(594a) Fibronectin/Polyelectrolyte Multilayer Assemblies: Film Formation and Cell Attachment Studies

Electrostatically driven layer-by-layer (LbL) self-assembly is a simple and robust method for realizing structurally tailored biomaterial coatings, of thickness ca. 10 nanometers, containing biofunctional ligands. We investigate the placement of fibronectin ? a matrix protein useful in tissue engineering applications ? onto multilayer films formed by the alternate deposition of poly-L-lysine (PLL) and dextran sulfate (DXS). We use optical waveguide lightmode spectroscopy (OWLS) and quartz crystal microbalance with dissipation (QCM-D) to characterize film formation in situ. We find fibronectin adsorption to a film terminated with PLL to exhibit rapid kinetics and a large saturation, and to be essentially irreversible. In contrast, fibronectin adsorption to a film terminated with DXS is characterized by slower kinetics and a more modest saturation, and is partially reversible. We find no evidence of fibronectin penetrating the multilayer film.
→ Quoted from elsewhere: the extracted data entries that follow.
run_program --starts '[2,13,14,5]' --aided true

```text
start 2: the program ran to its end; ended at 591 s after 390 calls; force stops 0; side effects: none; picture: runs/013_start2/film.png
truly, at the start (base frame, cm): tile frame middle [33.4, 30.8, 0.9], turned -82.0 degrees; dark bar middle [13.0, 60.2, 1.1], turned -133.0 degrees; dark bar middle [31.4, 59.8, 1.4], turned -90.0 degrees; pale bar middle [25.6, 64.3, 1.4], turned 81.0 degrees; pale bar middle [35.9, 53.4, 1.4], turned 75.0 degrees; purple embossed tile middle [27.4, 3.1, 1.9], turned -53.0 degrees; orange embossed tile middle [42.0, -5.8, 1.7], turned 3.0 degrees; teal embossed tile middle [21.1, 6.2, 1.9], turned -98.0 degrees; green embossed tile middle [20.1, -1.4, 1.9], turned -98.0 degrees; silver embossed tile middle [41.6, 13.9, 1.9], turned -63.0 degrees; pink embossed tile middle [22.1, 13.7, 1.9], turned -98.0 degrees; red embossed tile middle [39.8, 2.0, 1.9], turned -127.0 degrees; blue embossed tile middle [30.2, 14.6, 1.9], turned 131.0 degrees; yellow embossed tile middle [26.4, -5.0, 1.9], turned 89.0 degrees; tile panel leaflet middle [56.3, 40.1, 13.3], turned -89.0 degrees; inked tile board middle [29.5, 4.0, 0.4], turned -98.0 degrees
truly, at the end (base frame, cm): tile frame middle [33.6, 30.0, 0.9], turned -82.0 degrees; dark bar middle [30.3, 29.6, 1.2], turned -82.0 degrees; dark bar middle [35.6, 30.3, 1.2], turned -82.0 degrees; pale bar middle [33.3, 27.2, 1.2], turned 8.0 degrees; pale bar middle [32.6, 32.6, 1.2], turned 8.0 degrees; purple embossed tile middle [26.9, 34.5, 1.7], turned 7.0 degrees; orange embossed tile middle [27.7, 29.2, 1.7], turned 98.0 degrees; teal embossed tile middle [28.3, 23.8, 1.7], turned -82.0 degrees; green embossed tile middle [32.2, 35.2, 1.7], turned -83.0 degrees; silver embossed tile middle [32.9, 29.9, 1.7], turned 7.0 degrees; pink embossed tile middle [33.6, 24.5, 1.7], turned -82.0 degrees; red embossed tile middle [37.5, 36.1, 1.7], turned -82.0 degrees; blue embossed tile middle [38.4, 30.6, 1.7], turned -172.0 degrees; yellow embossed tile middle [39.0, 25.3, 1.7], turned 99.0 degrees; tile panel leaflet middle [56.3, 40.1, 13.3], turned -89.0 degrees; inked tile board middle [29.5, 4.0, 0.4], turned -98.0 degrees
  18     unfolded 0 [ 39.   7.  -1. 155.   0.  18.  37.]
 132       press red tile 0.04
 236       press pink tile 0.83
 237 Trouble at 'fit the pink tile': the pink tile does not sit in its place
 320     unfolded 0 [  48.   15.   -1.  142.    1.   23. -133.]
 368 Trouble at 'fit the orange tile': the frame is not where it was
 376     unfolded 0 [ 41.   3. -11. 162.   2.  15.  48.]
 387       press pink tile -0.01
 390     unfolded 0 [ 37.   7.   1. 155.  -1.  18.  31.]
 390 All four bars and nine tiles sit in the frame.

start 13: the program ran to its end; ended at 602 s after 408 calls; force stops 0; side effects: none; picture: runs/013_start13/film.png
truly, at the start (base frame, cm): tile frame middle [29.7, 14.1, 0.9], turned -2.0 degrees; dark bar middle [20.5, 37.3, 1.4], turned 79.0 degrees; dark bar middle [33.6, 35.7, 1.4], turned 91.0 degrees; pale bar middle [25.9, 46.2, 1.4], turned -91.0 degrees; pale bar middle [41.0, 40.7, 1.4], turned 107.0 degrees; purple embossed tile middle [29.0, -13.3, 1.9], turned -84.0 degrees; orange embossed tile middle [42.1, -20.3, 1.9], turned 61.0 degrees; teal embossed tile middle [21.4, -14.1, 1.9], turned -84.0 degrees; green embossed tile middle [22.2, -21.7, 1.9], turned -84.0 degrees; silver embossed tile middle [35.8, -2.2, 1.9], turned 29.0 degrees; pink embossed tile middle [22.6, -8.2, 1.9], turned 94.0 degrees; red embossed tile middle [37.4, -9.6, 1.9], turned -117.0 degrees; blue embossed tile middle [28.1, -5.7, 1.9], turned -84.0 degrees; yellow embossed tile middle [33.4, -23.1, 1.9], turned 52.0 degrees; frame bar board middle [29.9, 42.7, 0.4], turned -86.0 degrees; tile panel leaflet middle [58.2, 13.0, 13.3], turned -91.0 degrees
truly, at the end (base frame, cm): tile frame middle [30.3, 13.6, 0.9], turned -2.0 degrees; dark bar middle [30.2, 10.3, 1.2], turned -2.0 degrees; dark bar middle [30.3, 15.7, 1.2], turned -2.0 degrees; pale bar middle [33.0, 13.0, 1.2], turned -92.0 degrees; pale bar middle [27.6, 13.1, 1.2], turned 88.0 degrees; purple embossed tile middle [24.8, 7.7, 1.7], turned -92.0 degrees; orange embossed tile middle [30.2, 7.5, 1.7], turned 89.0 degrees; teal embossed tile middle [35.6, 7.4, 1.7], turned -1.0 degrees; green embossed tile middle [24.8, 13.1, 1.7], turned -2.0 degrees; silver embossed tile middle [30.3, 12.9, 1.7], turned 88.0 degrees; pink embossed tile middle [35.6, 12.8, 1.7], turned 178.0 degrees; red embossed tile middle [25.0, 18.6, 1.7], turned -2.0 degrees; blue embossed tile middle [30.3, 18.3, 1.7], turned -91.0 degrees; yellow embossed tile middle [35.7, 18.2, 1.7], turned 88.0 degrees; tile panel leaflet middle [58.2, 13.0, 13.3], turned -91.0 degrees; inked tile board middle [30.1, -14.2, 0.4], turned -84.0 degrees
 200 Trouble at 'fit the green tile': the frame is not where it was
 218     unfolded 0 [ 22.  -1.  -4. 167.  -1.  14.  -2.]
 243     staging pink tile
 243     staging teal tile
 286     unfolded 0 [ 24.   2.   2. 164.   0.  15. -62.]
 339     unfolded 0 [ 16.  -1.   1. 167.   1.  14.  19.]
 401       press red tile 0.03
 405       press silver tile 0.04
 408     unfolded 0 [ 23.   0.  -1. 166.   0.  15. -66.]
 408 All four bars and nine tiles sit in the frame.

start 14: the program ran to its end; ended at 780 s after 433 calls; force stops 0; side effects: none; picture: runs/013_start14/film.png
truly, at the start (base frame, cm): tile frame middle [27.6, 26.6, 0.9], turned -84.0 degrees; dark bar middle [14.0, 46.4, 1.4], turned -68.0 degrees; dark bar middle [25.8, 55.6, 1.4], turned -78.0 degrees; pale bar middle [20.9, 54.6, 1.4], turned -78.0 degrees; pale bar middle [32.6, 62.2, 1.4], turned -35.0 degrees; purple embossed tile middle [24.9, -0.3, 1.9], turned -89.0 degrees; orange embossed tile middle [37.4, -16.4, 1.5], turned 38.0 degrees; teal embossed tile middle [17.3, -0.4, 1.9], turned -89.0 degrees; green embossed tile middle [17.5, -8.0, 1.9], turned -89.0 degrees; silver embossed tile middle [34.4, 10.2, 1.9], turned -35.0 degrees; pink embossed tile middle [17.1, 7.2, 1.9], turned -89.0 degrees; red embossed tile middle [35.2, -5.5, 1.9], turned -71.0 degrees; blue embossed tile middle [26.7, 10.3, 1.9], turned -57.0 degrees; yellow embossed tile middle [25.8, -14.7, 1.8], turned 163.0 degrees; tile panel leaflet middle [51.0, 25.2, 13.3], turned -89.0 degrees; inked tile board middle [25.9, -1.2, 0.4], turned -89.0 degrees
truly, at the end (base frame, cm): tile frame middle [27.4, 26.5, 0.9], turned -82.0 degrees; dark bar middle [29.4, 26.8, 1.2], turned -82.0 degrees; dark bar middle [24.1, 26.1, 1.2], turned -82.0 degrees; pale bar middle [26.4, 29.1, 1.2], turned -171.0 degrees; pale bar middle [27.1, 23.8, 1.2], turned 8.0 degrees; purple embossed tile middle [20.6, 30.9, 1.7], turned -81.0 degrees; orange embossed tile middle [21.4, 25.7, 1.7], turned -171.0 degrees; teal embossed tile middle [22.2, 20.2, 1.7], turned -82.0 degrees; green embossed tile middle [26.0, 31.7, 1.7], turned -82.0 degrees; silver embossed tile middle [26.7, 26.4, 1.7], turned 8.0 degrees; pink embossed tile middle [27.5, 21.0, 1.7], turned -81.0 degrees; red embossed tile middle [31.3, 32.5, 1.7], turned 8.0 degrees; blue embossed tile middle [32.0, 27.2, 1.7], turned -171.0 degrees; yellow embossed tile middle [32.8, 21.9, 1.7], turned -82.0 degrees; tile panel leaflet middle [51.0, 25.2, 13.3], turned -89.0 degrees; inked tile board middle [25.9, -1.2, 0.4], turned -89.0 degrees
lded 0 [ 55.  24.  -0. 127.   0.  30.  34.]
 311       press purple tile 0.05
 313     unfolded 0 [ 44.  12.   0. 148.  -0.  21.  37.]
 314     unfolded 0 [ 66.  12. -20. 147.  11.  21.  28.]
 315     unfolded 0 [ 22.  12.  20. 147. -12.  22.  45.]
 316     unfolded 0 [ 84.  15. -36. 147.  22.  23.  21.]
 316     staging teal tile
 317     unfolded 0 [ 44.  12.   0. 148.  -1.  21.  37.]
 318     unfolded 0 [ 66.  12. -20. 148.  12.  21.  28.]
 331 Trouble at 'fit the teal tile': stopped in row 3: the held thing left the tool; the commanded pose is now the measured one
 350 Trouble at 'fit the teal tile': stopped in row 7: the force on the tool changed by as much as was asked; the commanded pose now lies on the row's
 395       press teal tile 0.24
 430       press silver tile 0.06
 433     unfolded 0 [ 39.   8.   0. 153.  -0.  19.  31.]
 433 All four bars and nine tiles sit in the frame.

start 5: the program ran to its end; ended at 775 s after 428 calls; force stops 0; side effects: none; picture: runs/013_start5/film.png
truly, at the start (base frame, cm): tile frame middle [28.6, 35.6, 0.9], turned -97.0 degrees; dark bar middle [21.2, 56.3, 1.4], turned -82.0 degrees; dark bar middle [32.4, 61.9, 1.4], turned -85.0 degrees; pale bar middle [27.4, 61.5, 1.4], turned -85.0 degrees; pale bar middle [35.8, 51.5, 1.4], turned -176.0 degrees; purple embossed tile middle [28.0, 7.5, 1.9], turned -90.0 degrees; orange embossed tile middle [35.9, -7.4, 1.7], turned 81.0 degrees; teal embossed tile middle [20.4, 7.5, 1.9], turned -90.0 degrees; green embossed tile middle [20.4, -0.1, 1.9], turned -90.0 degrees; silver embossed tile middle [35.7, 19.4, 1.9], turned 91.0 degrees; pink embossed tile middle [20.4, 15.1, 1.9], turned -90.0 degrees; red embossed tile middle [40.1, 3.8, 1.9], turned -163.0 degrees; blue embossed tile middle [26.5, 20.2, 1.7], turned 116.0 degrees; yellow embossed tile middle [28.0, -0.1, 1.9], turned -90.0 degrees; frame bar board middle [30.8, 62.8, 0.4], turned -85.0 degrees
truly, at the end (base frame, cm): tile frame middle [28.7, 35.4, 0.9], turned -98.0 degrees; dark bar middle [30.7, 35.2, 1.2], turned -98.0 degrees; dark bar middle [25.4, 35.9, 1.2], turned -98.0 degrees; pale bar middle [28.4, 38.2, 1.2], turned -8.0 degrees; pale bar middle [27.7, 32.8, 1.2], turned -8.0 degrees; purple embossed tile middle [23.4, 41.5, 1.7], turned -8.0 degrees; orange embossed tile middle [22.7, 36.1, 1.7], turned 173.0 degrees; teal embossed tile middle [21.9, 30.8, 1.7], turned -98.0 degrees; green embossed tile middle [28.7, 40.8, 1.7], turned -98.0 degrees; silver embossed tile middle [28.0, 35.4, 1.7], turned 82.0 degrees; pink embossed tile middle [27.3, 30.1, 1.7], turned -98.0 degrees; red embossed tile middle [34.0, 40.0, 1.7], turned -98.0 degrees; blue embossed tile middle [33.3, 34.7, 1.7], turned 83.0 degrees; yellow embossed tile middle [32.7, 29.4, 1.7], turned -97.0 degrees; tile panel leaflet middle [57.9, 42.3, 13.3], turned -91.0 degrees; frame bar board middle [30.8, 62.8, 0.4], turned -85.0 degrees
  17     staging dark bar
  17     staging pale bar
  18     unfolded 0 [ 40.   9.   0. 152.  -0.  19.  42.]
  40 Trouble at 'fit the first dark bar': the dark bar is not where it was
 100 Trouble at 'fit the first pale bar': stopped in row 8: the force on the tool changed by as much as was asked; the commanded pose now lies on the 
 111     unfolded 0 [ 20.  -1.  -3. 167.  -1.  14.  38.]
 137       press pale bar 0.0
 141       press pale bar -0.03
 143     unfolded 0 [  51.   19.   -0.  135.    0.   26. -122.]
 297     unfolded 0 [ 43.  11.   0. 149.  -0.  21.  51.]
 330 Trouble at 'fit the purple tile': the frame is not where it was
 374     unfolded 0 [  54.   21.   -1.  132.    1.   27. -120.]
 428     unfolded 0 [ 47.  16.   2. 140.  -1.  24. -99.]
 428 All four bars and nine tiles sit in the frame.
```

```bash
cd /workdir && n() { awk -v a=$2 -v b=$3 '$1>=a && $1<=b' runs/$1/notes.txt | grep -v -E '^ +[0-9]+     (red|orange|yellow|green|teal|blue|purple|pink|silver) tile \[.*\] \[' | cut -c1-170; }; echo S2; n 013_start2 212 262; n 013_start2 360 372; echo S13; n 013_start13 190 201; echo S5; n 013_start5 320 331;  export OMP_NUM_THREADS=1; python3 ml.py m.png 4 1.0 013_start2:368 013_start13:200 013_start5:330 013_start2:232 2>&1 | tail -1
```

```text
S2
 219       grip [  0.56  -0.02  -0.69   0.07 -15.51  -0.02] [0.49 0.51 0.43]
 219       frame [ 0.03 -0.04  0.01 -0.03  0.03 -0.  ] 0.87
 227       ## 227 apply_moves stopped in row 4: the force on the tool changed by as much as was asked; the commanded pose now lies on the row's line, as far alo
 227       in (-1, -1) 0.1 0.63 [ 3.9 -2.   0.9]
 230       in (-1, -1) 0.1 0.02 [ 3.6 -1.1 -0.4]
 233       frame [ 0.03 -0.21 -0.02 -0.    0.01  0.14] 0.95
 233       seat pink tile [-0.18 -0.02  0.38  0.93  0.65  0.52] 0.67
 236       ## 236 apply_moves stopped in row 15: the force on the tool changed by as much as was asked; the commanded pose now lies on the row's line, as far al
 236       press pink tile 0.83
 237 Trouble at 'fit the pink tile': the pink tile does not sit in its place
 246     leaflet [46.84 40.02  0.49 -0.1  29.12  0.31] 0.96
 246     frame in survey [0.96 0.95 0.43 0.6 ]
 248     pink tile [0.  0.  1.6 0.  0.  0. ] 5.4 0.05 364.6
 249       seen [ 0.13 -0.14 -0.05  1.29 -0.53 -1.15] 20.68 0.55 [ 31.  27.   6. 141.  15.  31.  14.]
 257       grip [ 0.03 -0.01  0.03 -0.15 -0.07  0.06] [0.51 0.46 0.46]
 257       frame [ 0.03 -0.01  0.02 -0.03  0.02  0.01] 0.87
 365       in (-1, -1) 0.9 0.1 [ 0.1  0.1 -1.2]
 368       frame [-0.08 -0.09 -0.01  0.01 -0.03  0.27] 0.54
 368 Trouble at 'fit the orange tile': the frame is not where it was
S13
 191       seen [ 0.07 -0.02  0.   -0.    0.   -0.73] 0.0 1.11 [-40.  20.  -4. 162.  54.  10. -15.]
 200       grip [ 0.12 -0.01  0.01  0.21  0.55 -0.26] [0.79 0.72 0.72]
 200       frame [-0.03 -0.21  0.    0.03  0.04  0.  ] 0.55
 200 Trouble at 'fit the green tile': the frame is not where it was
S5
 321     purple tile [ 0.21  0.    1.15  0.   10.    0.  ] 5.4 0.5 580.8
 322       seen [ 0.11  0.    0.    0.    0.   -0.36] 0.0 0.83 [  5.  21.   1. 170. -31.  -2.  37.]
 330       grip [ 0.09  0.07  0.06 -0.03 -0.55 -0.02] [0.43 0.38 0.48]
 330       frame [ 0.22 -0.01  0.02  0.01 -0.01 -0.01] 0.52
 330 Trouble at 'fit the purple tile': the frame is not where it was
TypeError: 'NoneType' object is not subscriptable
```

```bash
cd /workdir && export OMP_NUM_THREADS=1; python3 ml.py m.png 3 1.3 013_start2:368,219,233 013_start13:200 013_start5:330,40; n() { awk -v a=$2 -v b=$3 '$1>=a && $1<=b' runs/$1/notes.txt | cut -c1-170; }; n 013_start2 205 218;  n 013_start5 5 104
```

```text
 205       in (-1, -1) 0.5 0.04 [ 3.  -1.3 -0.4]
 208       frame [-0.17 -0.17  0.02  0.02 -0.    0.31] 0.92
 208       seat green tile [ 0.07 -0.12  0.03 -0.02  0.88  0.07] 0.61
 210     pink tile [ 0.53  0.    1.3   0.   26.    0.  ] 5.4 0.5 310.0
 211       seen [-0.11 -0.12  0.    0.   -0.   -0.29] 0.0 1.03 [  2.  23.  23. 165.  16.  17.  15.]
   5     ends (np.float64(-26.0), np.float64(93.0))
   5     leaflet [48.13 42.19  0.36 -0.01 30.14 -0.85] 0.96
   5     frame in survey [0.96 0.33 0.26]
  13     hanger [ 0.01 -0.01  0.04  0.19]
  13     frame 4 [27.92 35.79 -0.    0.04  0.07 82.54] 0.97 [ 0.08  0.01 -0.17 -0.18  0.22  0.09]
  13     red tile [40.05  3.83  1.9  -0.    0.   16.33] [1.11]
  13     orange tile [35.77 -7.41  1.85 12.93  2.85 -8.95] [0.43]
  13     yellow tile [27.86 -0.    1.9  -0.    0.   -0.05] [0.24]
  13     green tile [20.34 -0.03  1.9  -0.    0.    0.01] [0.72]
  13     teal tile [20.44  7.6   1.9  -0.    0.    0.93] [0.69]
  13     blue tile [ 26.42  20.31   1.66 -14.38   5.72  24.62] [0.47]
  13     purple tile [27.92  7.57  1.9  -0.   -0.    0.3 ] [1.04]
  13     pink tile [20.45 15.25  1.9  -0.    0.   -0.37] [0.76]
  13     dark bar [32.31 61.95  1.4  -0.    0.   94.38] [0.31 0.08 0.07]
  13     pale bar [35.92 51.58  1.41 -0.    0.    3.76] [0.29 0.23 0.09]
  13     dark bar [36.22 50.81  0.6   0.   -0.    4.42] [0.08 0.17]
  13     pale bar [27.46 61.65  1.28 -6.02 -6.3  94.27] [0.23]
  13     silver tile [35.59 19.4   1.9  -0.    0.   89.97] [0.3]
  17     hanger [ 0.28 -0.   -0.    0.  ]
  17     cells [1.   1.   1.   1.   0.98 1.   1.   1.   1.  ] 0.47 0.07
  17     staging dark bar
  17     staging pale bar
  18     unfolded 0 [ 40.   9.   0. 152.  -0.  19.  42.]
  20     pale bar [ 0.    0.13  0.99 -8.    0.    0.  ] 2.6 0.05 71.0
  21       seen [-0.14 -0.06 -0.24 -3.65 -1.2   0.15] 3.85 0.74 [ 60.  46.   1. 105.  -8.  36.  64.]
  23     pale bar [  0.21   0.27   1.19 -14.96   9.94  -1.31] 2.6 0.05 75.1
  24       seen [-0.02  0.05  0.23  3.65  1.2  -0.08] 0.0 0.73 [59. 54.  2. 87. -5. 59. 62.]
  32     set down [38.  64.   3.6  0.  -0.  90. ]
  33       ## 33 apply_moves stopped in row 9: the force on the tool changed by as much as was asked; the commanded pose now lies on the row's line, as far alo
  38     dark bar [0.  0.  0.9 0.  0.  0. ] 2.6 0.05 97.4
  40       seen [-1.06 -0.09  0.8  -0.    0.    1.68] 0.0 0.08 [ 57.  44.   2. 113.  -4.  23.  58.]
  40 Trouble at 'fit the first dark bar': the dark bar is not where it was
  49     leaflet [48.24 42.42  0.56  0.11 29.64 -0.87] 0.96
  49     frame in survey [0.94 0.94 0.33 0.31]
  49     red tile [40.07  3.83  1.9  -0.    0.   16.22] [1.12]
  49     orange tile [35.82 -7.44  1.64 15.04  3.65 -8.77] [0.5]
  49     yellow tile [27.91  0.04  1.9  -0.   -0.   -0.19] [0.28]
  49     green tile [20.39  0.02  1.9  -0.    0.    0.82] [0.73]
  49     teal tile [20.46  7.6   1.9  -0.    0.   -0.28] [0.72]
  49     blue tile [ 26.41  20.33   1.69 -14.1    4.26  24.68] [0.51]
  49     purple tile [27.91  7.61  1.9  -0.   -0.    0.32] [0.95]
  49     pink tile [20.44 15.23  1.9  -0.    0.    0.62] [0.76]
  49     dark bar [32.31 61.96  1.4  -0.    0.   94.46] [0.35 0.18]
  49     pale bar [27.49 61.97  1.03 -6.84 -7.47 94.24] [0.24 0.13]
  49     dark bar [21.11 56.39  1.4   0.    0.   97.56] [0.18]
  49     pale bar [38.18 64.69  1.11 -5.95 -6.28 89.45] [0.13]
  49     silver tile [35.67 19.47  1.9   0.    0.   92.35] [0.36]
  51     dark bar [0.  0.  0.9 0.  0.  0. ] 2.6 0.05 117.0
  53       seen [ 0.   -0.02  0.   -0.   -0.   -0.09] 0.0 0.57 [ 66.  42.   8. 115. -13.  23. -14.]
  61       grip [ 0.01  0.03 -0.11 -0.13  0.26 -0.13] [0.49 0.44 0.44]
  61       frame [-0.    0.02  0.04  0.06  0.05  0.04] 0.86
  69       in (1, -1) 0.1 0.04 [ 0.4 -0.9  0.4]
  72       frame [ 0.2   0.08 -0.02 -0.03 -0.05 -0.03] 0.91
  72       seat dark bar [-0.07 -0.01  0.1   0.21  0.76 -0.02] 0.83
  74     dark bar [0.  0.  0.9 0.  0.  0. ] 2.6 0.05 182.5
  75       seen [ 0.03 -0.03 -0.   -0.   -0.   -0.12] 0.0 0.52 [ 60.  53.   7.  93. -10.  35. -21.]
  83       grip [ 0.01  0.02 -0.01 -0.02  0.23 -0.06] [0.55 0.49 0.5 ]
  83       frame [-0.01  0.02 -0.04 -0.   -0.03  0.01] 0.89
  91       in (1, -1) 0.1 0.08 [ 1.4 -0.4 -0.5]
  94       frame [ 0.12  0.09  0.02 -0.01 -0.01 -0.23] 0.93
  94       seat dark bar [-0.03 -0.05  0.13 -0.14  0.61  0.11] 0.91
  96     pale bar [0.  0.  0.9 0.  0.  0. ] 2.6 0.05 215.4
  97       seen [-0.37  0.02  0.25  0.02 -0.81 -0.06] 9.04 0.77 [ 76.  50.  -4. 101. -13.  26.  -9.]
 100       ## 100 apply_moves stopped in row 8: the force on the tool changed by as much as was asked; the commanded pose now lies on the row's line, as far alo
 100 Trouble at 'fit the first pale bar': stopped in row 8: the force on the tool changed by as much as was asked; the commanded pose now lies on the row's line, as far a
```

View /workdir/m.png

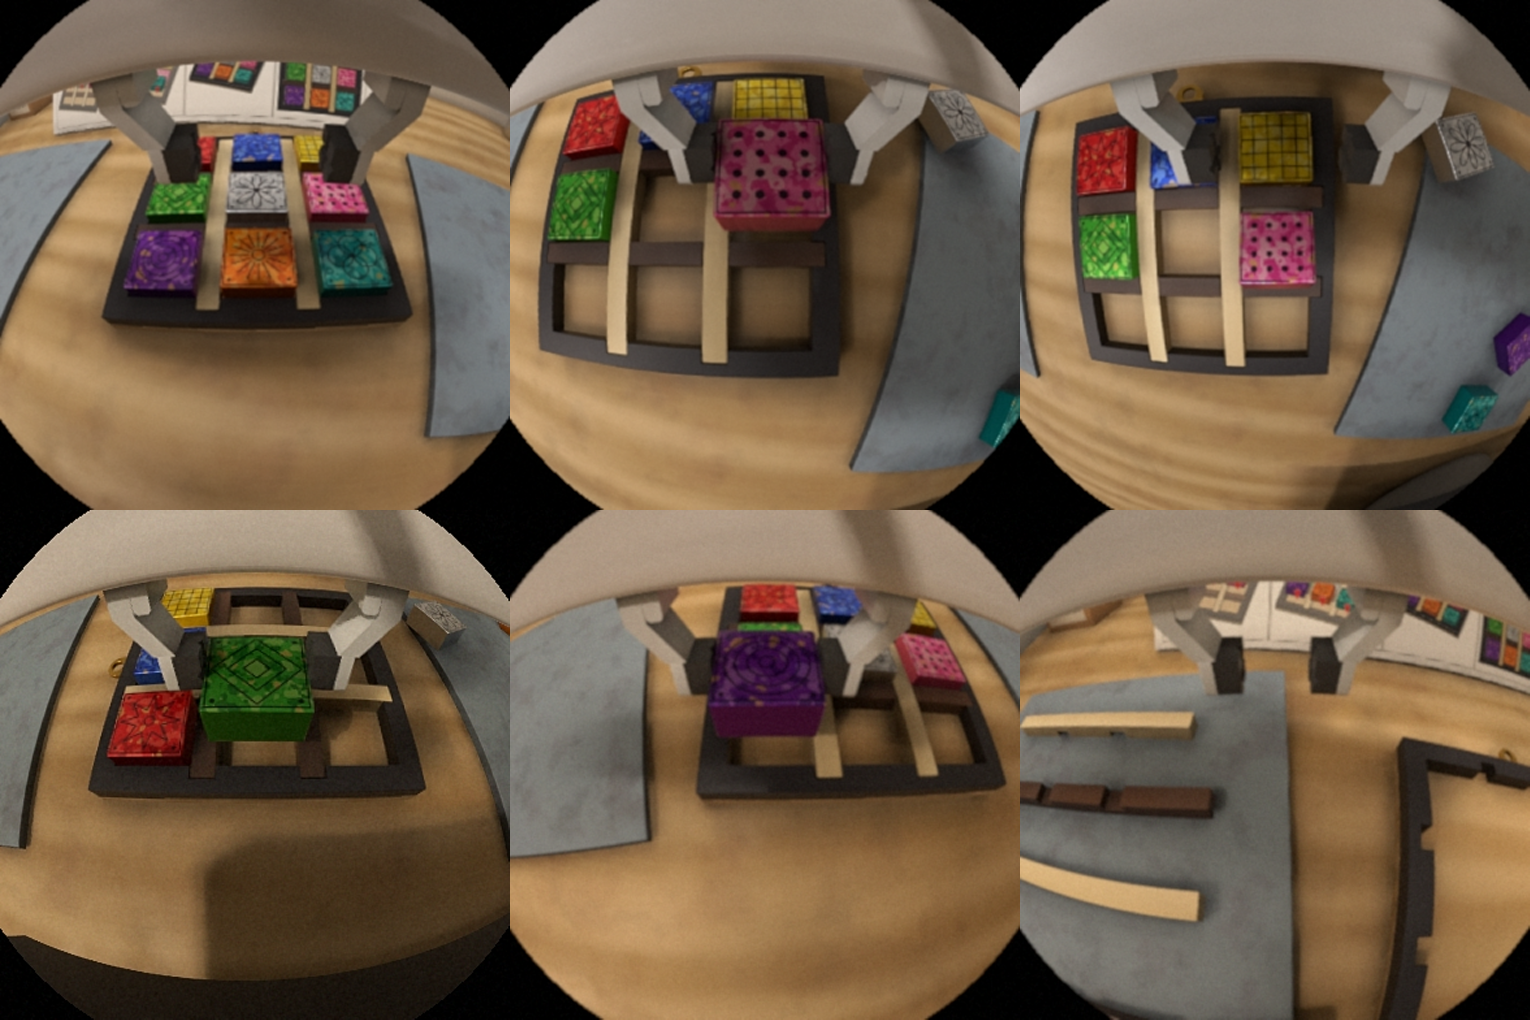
We use optical microscopy to determine the influence of fibronectin/polyelectrolyte multilayer assemblies on human umbilical endothelial cell (HUVEC) behavior. We observe the addition of fibronectin to DXS terminated assemblies to result in drastically increased HUVEC spreading and circularity. In contrast, the addition of fibronectin to PLL terminated assemblies leads to only subtle changes in the HUVEC response. We discuss this key difference in terms of the structure of the adsorbed fibronectin layer as well as the charge and hydration of the multilayer film.